I shimmy so I’m flush with the carpet, stick my arm under Kat’s bed. Reach until I make contact with the grate; I stick my hand through the slats, feeling around on the floor. My fingertips make contact with cold plastic.
I grit my teeth and shove my hand between the grate. Curse under my breath—I’ve pushed the object out of reach. When I pull my hand out, I take the whole grate off with it.
My heartbeat accelerates. That shouldn’t have happened—unless the grate wasn’t screwed on.
I reach back in the empty space, fumbling for whatever is hidden there. Got it.
I wipe the dust from my fingertips on my pants, turn over the object in my hand. It’s a flip phone, no bigger than a credit card. It’s ancient, and I don’t recognize it as one Kat ever owned.
I flip the phone open and hold the power button down.

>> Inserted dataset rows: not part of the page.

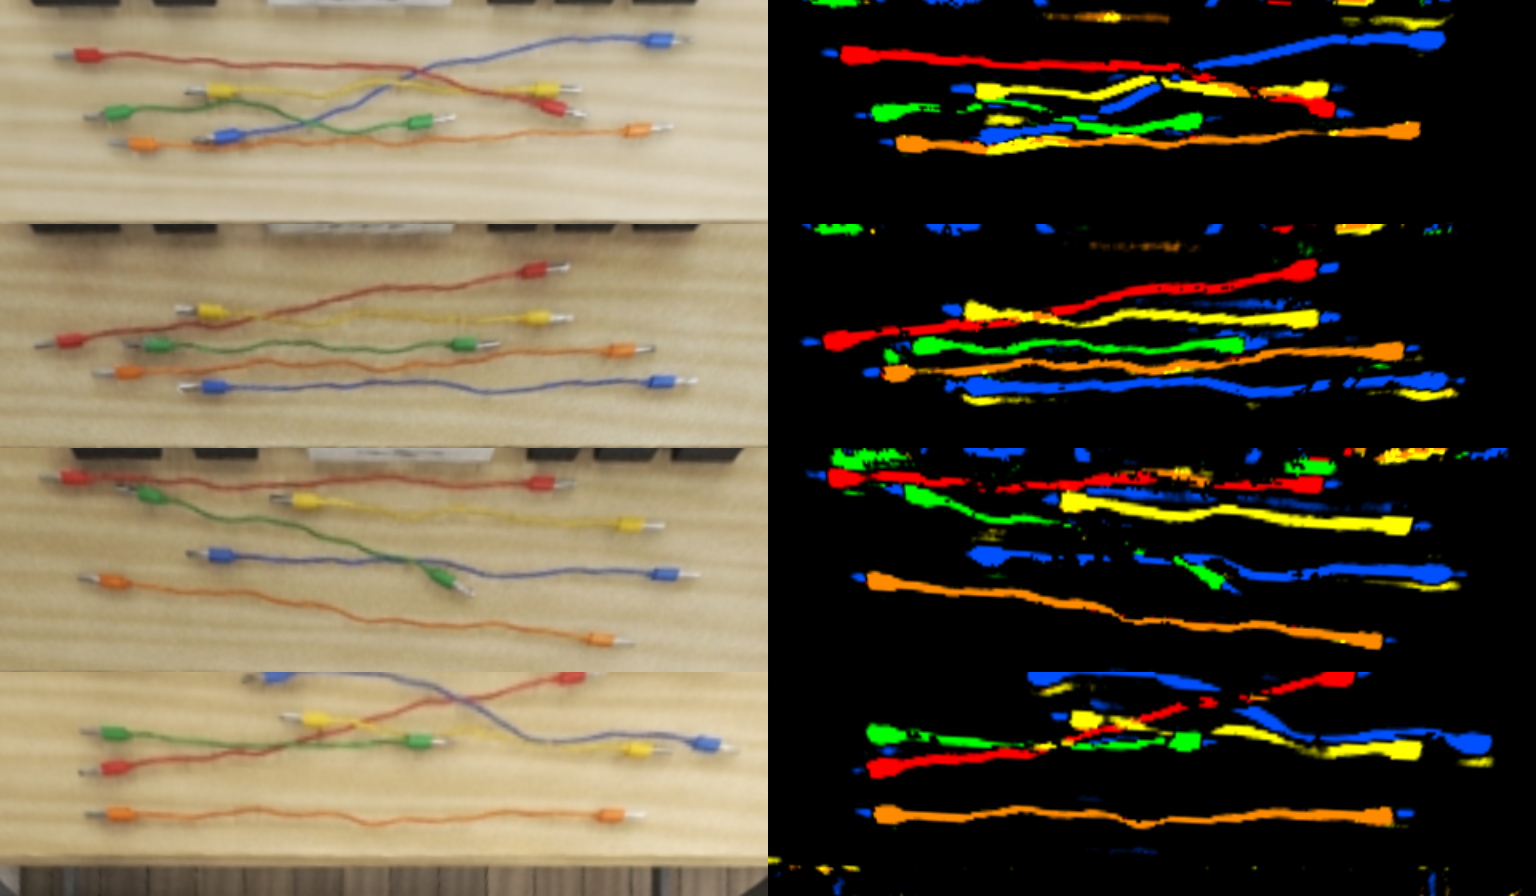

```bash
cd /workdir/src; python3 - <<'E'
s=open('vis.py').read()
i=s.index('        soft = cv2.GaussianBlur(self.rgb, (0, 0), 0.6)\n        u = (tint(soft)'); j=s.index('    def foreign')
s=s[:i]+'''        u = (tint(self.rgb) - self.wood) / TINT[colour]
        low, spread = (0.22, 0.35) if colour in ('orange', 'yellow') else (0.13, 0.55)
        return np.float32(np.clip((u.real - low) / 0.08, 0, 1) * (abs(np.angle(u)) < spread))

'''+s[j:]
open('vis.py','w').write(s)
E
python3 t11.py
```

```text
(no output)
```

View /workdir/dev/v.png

The phone comes to life and blinks, alerting me that it has 10 percent battery left. In the bottom corner, a (1) hovers over the text inbox. I wipe a slick of sweat from my thumb and open the message.
screw you answer my calls
NOW
Mom and Dad are in their bedroom when I get home, door closed, the laugh track of a sitcom the only indication they’re even awake. I’m still shaking when I shut myself in my room.
I powered the phone down to conserve its battery on the drive home.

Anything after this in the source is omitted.